In a published opinion issued two weeks after oral argument, the Chicago-based 7th U.S. Circuit Court of Appeals has overturned the denial of disability benefits to a woman who claimed severe pain because of a herniated disc.
The two-week turnaround by the author of the opinion (PDF), Judge Richard Posner, is quick even by his speedy standards, according to Illinois lawyer Barry Schultz, who represented the claimant. The 7th Circuit has been reversing a lot of adverse determinations in disability cases, particularly in the last year, he tells the ABA Journal. ...
The claimant in Goins v. Colvin had testified that the incessant pain, along with drowsiness caused by medication, limited her daily activities to eating, caring for her dogs, watching TV and sleeping. An MRI taken in 2010 after she applied for disability benefits revealed she had degenerative disc disease, stenosis, and a condition in which her brain tissue extends into the spinal canal. At an evidentiary hearing, the 250-pound woman said she had to quit a cafeteria job in 2008 because it was too strenuous, and she rated her pain an 8.5. An administrative law judge concluded she was exaggerating and denied benefits. The appeals court reversed. Posner took issue with the ALJ's conclusion and with two doctors who evaluated the claimant's medical records for the Social Security Administration ...
Posner said the ALJ should not have drawn adverse inferences based on the fact that the claimant had not sought frequent medical treatment. The claimant was indigent, Posner said, and had no health insurance....

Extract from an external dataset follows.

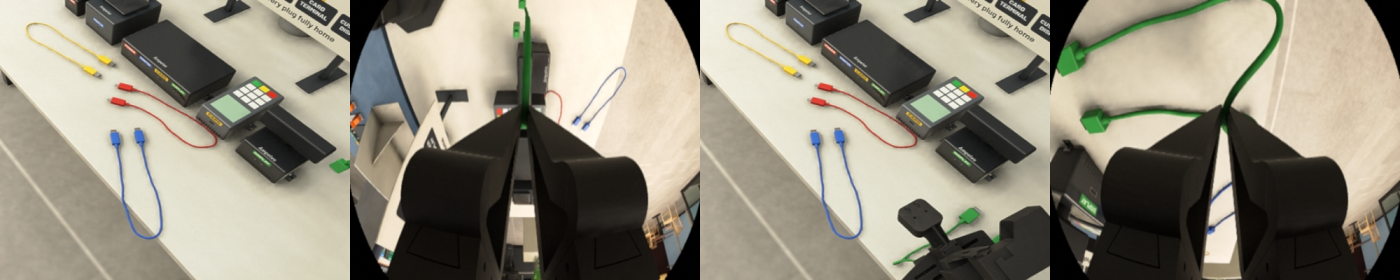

Posner also criticized Social Security Administration lawyers for arguing the ALJ had accommodated the claimant's obesity by providing that her work duties could not require her to climb ladders, ropes, or scaffolds and only occasionally require her to climb stairs, balance, kneel, crawl, stoop, or crouch. "Does the SSA think that if only the plaintiff were thin, she could climb ropes?" Posner asked.
"If we thought the Social Security Administration and its lawyers had a sense of humor, we would think [the argument] a joke," Posner said.
By the way, if you read the actual opinion, the woman had a Chiari malformation. That's what Judge Posner was writing about when he used the phrase, "a
condition in which her brain tissue extends into the spinal canal." That's not just a routine herniated disk or spinal stenosis problem, although those can be bad enough. A Chiari malformation is a serious congenital problem at the base of the brain. If you know anything about the base of the brain, you know it is absolutely the last place in your body that you want any kind of problem.